Bulls take a breather as European equities pare back gains.
Manages to hold above 1.1700 as the focus shifts to the US NFP data.
The EUR/USD pair failed to sustain at higher levels, now easing back towards the 1.17 handle, as the risk-on rally in the European equities stalled on the back of China’s retaliation to the US tariffs.
With the US-China trade war officially underway, markets turn jittery after the initial positive reaction, as they evaluate the impact of the tariffs war on the global economic outlook. This explains the consolidative mode seen in the US dollar across its main competitors, which keeps the upside capped in the spot.
Also, increased cautiousness ahead of the US payrolls data also keeps a lid on EUR/USD’s rebound. An upbeat US jobs report could offer the much-needed respite to the USD bulls, triggering a sell-off in the pair.
“The US economy is expected to have added 195K new jobs in June, the unemployment rate is seen at record lows of 3.8%, while as usual, wages are barely expected to show signs of life, up monthly basis 0.3% and by 2.8% YoY,” FXStreet’s Chief Analyst, Valeria Bednarik noted.
EUR/USD Technical Levels
According to Nenad Kerkez, Head of Technical Analysis and Trading at Elite CurrenSea, “The EUR/USD is showing higher highs and higher lows that indicates a bullish zigzag.
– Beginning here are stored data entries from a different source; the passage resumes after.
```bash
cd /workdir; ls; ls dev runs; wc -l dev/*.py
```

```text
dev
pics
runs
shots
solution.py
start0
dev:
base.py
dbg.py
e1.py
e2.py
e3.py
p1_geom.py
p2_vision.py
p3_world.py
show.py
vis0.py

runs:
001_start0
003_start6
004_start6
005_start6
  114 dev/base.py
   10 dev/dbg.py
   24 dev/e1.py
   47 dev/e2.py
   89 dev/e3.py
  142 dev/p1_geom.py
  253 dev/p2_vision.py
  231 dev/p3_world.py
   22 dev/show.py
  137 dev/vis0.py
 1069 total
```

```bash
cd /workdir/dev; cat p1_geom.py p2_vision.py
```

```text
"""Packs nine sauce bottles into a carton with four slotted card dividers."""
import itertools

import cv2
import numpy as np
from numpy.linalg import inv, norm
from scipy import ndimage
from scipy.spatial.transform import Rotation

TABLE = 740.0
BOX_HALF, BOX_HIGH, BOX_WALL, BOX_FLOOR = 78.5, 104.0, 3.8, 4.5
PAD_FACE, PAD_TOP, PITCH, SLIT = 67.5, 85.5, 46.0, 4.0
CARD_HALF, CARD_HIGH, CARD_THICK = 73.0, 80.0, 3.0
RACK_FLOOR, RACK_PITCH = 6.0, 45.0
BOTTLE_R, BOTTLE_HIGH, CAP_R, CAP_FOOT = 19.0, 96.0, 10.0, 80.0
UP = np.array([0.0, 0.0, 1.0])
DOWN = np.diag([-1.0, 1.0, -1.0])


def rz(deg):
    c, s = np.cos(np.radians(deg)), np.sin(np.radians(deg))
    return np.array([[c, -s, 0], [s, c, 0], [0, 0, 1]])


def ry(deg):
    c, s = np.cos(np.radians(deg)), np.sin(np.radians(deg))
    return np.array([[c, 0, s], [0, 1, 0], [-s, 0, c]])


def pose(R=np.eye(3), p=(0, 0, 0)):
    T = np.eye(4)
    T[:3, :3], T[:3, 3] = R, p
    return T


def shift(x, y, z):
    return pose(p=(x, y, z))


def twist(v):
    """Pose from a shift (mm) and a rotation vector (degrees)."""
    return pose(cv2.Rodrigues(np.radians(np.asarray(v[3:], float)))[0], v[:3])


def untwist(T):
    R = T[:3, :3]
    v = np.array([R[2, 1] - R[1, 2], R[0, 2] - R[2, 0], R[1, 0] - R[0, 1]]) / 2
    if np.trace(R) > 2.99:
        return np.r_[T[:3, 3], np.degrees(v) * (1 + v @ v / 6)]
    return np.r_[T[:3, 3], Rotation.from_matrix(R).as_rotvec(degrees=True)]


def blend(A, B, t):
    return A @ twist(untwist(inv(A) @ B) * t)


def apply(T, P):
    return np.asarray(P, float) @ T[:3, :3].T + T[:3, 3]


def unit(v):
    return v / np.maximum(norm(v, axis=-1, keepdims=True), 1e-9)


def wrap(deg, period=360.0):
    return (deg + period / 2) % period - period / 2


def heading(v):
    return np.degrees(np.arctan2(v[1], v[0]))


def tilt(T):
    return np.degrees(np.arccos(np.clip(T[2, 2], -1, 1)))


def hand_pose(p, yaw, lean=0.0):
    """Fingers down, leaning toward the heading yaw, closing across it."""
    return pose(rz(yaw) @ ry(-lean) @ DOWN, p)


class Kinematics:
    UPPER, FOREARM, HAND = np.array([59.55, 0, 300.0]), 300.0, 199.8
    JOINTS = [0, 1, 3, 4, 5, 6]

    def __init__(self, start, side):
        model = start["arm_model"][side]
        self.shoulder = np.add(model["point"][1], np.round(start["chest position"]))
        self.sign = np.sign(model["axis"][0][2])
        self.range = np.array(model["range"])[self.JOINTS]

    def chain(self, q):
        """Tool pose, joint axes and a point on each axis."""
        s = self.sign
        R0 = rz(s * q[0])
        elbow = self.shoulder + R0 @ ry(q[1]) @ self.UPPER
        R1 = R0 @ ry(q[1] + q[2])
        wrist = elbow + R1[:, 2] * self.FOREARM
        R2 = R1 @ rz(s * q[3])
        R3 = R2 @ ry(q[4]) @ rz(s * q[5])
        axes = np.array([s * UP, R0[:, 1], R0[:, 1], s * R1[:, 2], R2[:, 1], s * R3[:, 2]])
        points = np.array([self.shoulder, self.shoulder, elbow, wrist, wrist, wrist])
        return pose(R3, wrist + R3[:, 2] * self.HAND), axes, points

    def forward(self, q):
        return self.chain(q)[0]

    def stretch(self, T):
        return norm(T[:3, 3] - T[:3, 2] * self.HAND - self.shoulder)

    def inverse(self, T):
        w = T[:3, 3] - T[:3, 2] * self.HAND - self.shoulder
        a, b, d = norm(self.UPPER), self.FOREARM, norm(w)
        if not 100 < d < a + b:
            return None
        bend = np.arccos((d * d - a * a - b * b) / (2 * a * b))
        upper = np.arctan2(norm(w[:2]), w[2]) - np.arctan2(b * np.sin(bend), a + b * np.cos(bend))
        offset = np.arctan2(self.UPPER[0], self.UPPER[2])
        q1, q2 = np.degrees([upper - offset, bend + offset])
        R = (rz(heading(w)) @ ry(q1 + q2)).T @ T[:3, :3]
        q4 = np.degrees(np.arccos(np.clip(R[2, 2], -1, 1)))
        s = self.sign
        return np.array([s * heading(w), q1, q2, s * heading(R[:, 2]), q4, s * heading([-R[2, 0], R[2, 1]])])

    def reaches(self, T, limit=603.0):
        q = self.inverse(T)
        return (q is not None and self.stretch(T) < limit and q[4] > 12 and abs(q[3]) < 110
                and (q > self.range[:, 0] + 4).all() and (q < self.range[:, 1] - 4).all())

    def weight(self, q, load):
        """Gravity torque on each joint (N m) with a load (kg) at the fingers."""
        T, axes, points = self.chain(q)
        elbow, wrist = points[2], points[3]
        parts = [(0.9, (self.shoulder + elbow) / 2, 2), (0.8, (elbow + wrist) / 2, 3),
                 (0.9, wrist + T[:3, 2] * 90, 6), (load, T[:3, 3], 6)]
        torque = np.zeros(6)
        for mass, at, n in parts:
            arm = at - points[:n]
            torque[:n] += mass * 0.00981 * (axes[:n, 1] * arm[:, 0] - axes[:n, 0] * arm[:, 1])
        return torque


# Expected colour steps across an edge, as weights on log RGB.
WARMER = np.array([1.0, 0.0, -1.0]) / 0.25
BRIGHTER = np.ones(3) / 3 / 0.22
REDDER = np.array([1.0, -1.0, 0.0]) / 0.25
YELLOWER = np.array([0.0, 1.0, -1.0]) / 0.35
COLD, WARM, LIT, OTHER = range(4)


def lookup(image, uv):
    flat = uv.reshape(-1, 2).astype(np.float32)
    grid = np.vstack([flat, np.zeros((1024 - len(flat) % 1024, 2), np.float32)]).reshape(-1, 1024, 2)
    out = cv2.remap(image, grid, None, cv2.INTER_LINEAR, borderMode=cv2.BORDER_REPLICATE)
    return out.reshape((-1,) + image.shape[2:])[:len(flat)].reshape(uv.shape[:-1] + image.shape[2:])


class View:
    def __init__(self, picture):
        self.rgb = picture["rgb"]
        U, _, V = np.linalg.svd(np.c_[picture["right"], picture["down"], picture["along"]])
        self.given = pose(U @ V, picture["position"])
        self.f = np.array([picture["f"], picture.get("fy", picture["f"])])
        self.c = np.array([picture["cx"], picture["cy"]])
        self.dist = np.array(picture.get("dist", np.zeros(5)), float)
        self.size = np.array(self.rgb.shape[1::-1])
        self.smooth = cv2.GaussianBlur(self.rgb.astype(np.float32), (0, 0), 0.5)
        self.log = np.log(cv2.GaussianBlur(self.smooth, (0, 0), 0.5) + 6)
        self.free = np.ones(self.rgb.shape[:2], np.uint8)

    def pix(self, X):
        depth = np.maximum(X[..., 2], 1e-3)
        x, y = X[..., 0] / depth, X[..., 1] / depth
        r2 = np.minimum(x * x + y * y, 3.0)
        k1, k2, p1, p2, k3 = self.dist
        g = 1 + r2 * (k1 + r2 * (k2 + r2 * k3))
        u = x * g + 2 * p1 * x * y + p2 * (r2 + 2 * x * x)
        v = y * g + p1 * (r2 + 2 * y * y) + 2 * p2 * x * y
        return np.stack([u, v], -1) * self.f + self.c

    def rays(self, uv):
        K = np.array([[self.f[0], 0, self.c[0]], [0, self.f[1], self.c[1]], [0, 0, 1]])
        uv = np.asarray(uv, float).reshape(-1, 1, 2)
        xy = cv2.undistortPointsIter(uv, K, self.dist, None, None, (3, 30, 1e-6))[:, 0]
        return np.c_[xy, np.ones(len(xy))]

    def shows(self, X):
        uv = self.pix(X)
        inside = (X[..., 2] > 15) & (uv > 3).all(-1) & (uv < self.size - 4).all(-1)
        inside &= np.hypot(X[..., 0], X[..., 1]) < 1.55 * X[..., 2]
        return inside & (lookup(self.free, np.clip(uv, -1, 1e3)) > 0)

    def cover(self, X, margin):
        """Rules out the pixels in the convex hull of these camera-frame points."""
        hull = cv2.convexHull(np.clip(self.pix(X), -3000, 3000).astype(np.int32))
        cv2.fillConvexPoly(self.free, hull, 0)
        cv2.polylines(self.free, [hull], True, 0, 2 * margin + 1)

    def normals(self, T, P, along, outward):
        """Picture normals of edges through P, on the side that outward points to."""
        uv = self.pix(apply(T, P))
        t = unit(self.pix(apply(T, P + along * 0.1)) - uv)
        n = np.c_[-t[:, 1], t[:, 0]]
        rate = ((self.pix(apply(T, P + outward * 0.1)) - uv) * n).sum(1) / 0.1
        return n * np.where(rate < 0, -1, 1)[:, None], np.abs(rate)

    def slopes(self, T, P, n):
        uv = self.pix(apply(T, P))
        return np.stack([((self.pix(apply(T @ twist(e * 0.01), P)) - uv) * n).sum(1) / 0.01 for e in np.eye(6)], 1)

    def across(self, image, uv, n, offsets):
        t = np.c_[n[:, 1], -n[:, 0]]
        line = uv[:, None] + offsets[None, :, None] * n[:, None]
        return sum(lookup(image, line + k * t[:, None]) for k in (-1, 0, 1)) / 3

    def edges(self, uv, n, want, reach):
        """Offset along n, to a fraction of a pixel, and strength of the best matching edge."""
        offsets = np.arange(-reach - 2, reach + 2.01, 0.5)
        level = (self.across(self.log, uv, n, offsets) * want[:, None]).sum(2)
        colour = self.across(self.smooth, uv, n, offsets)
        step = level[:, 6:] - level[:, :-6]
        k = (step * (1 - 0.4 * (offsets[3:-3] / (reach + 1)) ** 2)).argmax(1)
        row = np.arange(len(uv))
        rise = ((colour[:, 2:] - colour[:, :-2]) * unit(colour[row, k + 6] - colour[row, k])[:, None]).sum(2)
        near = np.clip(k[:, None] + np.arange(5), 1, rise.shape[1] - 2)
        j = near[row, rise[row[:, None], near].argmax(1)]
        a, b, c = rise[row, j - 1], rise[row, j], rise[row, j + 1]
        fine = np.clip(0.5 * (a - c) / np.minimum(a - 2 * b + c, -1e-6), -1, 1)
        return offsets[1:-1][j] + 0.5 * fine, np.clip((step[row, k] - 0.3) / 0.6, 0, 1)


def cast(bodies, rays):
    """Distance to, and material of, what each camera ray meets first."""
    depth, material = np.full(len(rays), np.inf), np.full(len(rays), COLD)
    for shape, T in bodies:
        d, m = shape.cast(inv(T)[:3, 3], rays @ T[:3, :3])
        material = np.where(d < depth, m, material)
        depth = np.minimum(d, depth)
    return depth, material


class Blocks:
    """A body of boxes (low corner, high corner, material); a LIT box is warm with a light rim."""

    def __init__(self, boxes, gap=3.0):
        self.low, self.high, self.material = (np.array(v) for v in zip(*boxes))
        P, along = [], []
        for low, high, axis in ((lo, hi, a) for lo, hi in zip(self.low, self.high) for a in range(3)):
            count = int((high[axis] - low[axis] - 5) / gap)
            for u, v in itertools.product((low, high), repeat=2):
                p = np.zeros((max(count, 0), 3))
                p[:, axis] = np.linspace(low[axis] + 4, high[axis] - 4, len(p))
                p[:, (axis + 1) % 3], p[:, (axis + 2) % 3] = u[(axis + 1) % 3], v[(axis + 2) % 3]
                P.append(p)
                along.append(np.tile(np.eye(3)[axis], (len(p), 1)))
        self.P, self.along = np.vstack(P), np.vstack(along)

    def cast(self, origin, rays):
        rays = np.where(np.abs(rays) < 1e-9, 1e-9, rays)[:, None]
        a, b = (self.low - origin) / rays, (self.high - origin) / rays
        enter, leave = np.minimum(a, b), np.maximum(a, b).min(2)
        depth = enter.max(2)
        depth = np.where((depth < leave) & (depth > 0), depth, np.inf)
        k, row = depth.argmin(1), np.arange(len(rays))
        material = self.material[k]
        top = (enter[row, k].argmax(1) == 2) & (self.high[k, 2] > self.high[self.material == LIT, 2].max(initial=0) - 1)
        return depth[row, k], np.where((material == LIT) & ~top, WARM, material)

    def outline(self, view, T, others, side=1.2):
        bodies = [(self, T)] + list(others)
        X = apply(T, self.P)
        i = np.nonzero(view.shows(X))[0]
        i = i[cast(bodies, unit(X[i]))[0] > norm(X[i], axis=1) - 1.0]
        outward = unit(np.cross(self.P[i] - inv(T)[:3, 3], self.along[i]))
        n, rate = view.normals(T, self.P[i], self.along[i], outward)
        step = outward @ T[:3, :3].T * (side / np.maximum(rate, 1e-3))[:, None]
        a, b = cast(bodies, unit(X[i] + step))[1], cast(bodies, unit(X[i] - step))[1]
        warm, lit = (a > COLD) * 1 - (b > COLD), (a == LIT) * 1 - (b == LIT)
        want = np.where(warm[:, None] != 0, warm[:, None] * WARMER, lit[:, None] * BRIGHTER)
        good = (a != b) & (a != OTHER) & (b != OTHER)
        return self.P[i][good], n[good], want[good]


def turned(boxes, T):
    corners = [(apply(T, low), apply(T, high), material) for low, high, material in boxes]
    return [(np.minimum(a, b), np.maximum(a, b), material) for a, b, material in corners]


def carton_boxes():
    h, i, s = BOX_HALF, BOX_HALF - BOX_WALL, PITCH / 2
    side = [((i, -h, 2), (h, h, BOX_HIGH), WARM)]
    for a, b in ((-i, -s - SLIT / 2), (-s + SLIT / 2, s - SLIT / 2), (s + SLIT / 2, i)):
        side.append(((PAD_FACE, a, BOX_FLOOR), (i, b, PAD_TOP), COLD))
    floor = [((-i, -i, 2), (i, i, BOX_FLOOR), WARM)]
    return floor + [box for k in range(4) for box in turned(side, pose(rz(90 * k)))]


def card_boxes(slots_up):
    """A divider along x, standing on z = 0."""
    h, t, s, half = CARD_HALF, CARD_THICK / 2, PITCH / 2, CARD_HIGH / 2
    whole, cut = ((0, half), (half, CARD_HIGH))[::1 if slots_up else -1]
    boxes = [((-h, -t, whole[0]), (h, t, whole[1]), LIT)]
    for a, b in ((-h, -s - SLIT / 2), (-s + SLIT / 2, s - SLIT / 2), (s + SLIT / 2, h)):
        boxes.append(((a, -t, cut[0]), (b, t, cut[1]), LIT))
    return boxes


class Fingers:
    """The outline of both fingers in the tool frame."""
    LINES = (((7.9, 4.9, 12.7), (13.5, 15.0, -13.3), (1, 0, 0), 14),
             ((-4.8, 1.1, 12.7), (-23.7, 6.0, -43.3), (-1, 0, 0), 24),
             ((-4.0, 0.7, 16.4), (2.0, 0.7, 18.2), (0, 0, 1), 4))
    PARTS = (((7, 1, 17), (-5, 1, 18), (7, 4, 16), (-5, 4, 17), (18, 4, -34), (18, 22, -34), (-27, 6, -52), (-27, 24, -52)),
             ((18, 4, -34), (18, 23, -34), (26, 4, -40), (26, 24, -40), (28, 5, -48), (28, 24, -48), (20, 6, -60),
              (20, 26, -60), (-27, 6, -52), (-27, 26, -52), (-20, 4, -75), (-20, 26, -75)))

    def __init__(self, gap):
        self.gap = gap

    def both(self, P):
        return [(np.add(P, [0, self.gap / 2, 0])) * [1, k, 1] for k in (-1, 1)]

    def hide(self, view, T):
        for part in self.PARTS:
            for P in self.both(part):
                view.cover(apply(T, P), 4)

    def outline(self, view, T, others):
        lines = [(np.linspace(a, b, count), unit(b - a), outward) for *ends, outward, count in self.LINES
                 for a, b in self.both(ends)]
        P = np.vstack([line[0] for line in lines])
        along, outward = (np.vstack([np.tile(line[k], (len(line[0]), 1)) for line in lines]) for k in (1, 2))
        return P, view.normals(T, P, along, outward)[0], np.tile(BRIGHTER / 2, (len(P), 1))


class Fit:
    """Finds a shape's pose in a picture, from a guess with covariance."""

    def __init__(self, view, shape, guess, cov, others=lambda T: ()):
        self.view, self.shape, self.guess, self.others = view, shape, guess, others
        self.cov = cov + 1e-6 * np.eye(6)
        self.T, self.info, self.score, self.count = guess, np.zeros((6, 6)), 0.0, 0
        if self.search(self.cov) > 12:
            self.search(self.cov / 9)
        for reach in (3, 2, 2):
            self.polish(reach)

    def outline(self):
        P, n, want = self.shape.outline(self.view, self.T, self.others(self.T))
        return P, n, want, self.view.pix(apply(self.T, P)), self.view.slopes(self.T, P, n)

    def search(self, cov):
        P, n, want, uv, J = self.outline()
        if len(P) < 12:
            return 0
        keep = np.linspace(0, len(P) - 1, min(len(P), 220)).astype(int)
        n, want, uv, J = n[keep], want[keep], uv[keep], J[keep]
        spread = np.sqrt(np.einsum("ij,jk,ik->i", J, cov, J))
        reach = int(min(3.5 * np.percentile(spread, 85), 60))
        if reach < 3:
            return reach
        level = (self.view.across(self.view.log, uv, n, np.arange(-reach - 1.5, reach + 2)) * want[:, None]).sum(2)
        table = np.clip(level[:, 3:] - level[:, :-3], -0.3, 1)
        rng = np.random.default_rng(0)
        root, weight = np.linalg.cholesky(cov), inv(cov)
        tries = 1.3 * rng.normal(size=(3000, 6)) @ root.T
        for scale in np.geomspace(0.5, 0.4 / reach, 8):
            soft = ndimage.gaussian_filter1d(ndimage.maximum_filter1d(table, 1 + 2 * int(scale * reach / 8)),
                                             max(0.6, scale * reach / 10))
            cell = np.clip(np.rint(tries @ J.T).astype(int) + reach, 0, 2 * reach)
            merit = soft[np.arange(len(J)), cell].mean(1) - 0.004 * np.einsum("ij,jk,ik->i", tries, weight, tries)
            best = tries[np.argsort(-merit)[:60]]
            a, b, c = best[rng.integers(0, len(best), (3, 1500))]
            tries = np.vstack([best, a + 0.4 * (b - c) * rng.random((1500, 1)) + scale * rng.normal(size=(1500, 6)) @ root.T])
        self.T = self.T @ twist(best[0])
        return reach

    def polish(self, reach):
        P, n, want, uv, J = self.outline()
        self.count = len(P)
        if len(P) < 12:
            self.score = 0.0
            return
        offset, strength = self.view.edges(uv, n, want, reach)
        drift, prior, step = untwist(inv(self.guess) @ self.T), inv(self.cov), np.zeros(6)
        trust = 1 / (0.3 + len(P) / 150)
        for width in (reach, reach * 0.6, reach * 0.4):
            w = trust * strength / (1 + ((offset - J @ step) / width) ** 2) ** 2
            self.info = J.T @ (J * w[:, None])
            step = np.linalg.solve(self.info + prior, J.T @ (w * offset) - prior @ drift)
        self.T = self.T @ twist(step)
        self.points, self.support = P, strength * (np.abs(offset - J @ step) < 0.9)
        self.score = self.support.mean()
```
The MACD is also positive, meaning we have a confluence of price and technical indicator. However, today is NFP with the Unemployment rate and Average Hourly Earnings data. This single event might be volatile as always, so we need to focus on breakouts. Above 1.1735 targets are 1762 and 1788 with a potential for 1.1820. However, a drop below 1.1670 should target 1.1653 and 1.1620 with a potential for 1.1575. The price action and direction is a very data dependent.”